OLD ROUGHNECKS

He showed up at my house early last week, before seven o’clock.  My wife hired him.  He’s a painter.  He had the white truck, the white shirt and the white pants.  His glasses had paint specks.  His tennis shoes had caught the drippings of a rainbow of colors.

He meant business.  He had a white painter’s cap.

This guy’s about to spend a week in my house. He’s going to be in my bathroom, in my closet, in my kitchen and in my bedroom. My wife hired him, I just write the check at the end of the week.

I wanted to get to know him.

After all, I’ve got a collection of matchbooks in a goldfish bowl and a few old pens I really enjoy using.  A book full of William Faulkner short stories. I don’t share that knowledge with just anybody.

We started talking. He used to work in the oilfield.  We both had worked offshore.

The floodgates opened

Mind you, he’s on the clock and I’m paying. He’s got more time than I have money.  He can paint later.  .

If you don’t know, oilfield hands are a special breed.  We’re members of the same club.  We’ve been there.  We share stories no one else can understand.  We have a language of our own.  Spinning chains, catheads, blocks and swivels, slips and elevators, tongs and subs.  It’s a world we know.  We’ve put our hands on cold steel and bored holes in the ground.
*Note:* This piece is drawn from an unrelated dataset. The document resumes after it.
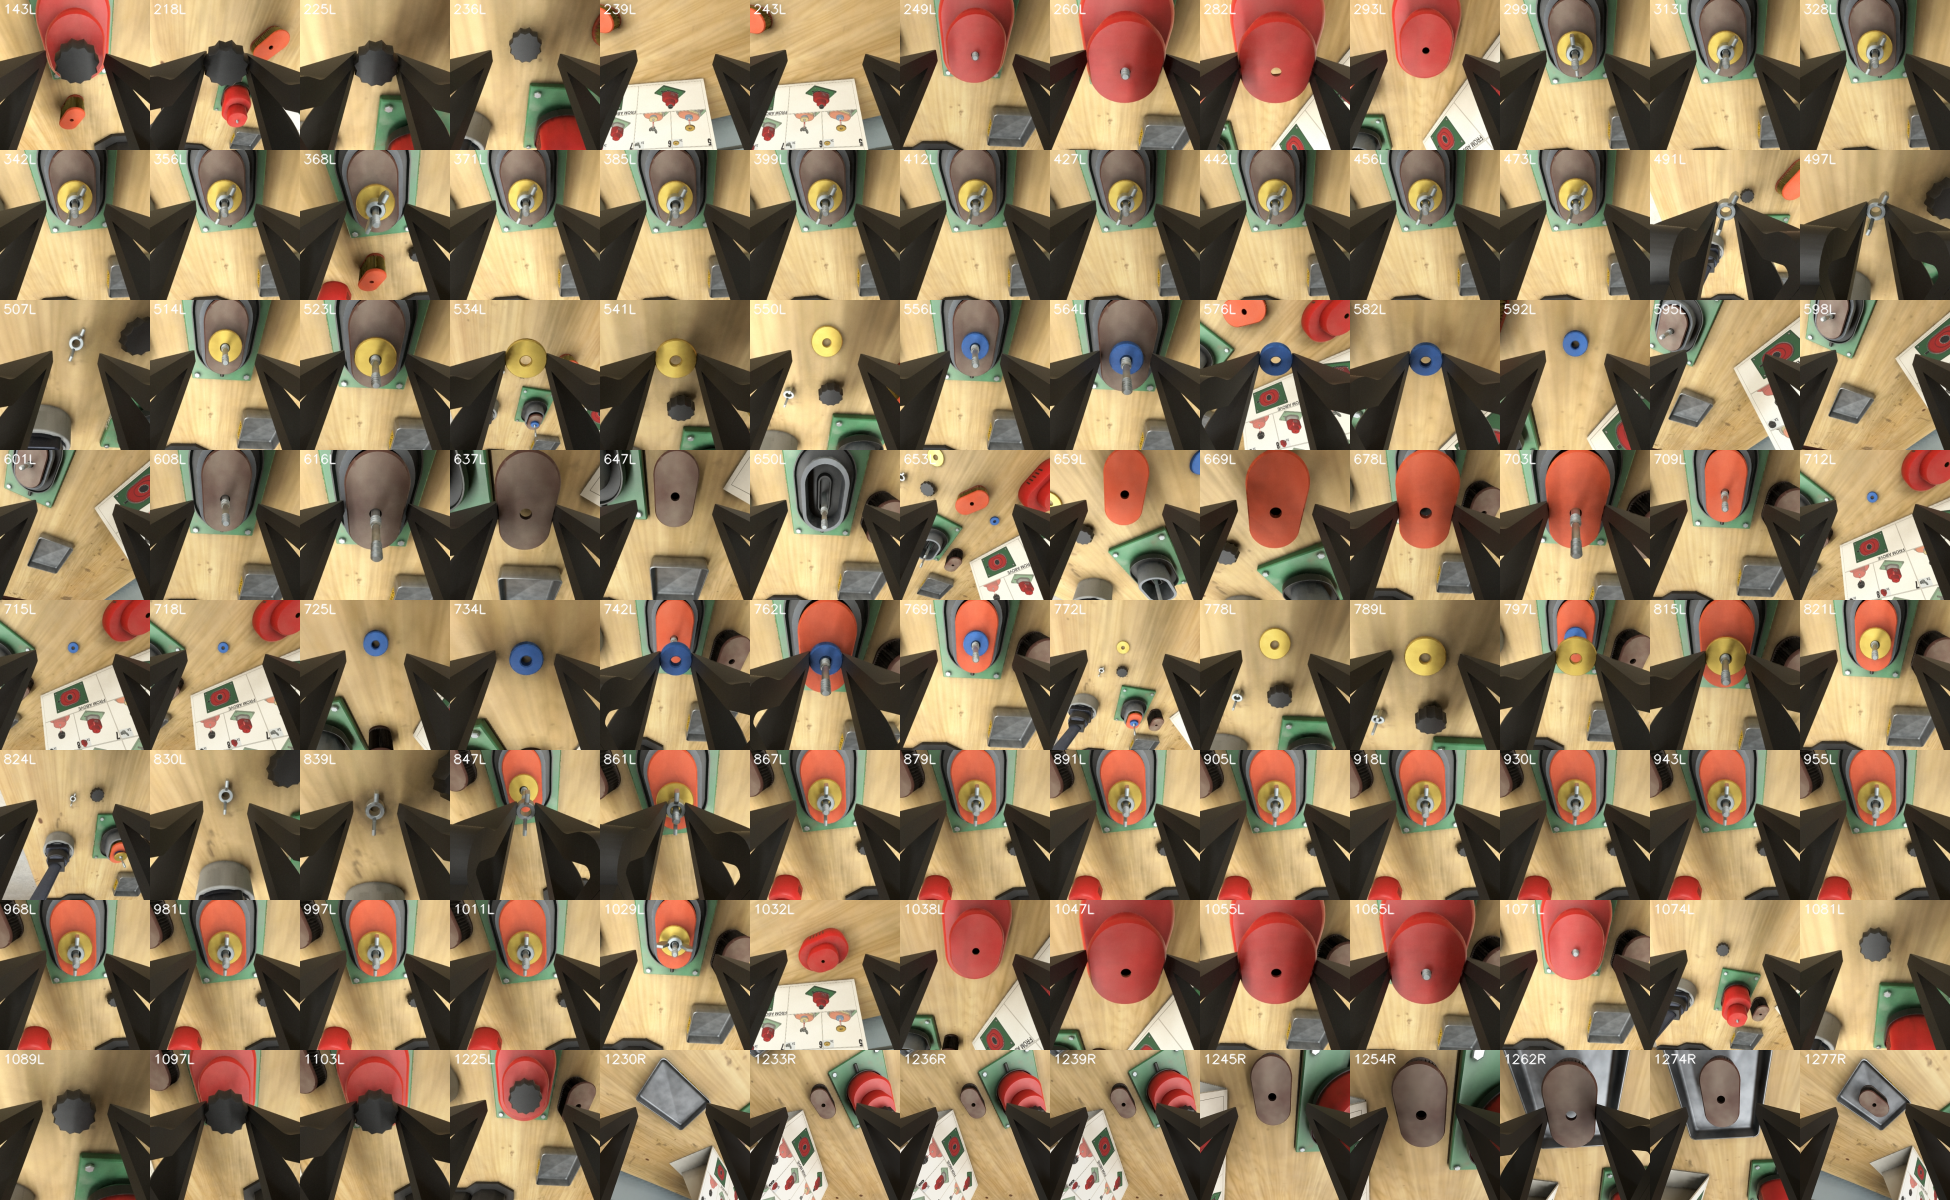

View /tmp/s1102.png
Cops talk to cops, doctors talk to doctors and lawyers talk to lawyers.  Every occupation is its own barometer.

He and I shared a world of hard hats, steel toed boots, crazy tool pushers and wild drillers.

I went to college to get away from the oil rigs.  That’s what my Dad wanted for me.  But, he made a roughneck out of me anyhow.  I spent twenty years wearing a tie every day.

When I hit fifty-five, I went back.  Just wanted to smell the diesel, get a bit of drilling mud on me,  listen to the brake squeal and watch three or four miles of pipe turning to the right.

My painter said he would go back in a heart beat.  He said, “I miss it every day.”

I agree.  It’s in my blood.

I’ve always wondered why I was a bit different than most other people.  I think it’s my time spent on drilling rigs.  I think it’s good and bad.  Working ninety feet in the air, hanging by a safety line, pulling pipe back in the derrick changes a young man.  Working twelve hours a day and you can’t go home at the end of a shift changes a young man.

Not to say we’re different than any other occupation. The guys in the military, the doctors, the cops, even the lawyers,  they say the same.

They are brothers in the job.  Old Roughnecks are brothers on a rig.